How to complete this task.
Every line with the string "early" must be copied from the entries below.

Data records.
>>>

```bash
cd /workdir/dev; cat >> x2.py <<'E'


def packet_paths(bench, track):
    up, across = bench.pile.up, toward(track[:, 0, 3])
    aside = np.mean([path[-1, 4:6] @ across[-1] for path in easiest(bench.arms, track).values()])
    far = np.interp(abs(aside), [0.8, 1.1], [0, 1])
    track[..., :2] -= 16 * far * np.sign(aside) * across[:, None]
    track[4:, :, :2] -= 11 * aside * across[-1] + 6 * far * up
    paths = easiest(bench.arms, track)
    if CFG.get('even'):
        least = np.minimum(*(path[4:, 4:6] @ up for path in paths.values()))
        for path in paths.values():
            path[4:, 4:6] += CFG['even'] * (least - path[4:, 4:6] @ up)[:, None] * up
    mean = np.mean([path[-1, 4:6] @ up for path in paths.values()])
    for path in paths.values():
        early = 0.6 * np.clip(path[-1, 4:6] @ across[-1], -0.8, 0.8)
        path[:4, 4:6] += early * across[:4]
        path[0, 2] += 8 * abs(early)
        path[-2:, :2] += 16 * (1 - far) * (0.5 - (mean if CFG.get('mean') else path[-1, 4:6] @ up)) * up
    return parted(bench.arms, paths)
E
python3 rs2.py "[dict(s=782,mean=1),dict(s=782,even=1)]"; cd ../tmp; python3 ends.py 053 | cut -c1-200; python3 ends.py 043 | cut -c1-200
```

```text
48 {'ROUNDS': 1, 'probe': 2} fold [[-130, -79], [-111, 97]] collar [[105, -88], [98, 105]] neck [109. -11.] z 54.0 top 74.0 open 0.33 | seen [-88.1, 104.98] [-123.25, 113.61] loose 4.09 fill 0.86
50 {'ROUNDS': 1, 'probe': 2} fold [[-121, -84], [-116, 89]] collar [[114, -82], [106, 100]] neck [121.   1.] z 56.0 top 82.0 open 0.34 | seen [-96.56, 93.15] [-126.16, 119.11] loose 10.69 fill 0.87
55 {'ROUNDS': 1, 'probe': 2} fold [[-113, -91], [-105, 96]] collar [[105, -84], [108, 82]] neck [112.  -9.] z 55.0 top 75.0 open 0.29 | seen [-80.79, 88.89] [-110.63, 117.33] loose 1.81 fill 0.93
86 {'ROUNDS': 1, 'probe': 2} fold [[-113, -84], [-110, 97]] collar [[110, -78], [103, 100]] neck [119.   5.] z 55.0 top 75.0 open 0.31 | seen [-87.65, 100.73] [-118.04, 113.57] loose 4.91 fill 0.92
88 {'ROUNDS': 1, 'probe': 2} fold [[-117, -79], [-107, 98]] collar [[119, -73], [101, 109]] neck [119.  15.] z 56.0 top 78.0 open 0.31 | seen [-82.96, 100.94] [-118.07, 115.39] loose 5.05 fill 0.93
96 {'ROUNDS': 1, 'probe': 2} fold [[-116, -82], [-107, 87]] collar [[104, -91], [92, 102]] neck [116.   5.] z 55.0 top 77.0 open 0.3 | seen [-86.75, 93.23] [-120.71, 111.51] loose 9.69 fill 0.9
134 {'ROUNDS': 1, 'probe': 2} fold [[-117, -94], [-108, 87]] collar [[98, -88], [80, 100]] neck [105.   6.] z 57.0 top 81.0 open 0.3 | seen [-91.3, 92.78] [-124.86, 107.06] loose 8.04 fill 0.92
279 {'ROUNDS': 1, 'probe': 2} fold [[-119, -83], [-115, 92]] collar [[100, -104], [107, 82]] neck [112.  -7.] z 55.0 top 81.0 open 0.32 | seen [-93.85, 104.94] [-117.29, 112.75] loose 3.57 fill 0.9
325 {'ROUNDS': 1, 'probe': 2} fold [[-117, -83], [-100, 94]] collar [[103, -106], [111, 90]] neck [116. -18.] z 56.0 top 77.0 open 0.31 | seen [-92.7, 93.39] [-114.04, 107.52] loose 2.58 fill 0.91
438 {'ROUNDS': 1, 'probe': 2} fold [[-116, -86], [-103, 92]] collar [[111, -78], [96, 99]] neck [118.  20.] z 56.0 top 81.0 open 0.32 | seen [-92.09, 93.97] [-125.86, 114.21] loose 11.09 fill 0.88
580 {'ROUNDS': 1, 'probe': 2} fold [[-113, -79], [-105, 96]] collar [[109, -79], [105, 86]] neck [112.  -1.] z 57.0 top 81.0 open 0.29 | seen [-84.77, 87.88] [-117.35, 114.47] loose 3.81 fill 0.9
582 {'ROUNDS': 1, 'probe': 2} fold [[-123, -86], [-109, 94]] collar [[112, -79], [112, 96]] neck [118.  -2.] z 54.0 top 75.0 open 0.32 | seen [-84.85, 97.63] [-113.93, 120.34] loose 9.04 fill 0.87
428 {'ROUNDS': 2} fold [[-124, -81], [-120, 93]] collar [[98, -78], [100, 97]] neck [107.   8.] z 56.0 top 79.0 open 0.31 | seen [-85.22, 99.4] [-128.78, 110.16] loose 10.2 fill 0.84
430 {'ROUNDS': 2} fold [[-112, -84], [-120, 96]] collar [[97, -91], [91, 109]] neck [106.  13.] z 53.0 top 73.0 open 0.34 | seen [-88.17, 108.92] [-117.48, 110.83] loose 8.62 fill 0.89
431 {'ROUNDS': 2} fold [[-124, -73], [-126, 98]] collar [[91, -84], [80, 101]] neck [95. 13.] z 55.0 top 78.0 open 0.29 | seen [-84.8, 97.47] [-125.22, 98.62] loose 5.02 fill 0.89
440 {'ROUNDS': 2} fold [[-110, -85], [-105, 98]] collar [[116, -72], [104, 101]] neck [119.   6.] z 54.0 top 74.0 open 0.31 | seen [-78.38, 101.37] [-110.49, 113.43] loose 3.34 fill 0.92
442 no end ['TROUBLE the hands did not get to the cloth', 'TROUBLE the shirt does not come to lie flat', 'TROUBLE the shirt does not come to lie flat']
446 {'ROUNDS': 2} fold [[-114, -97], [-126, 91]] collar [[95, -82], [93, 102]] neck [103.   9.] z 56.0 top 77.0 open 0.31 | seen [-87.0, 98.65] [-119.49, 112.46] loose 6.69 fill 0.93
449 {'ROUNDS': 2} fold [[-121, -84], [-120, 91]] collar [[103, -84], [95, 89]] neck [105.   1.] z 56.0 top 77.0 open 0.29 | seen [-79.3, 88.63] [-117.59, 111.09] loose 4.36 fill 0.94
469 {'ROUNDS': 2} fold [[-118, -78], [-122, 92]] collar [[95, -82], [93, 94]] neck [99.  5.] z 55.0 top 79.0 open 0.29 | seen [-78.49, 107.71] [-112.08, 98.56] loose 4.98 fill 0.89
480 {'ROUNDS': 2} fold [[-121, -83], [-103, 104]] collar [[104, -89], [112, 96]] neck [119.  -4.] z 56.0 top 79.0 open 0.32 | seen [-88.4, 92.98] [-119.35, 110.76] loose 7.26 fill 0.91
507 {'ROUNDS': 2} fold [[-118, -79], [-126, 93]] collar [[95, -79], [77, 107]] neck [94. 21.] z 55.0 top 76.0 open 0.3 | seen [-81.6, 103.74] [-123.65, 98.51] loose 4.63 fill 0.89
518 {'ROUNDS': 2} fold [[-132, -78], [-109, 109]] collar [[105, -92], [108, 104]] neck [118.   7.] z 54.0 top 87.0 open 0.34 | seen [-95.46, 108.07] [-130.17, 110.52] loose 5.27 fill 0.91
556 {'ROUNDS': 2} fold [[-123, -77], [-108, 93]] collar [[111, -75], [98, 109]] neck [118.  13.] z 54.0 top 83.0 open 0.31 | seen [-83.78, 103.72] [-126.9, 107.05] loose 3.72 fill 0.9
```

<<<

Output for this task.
        early = 0.6 * np.clip(path[-1, 4:6] @ across[-1], -0.8, 0.8)
        path[:4, 4:6] += early * across[:4]
        path[0, 2] += 8 * abs(early)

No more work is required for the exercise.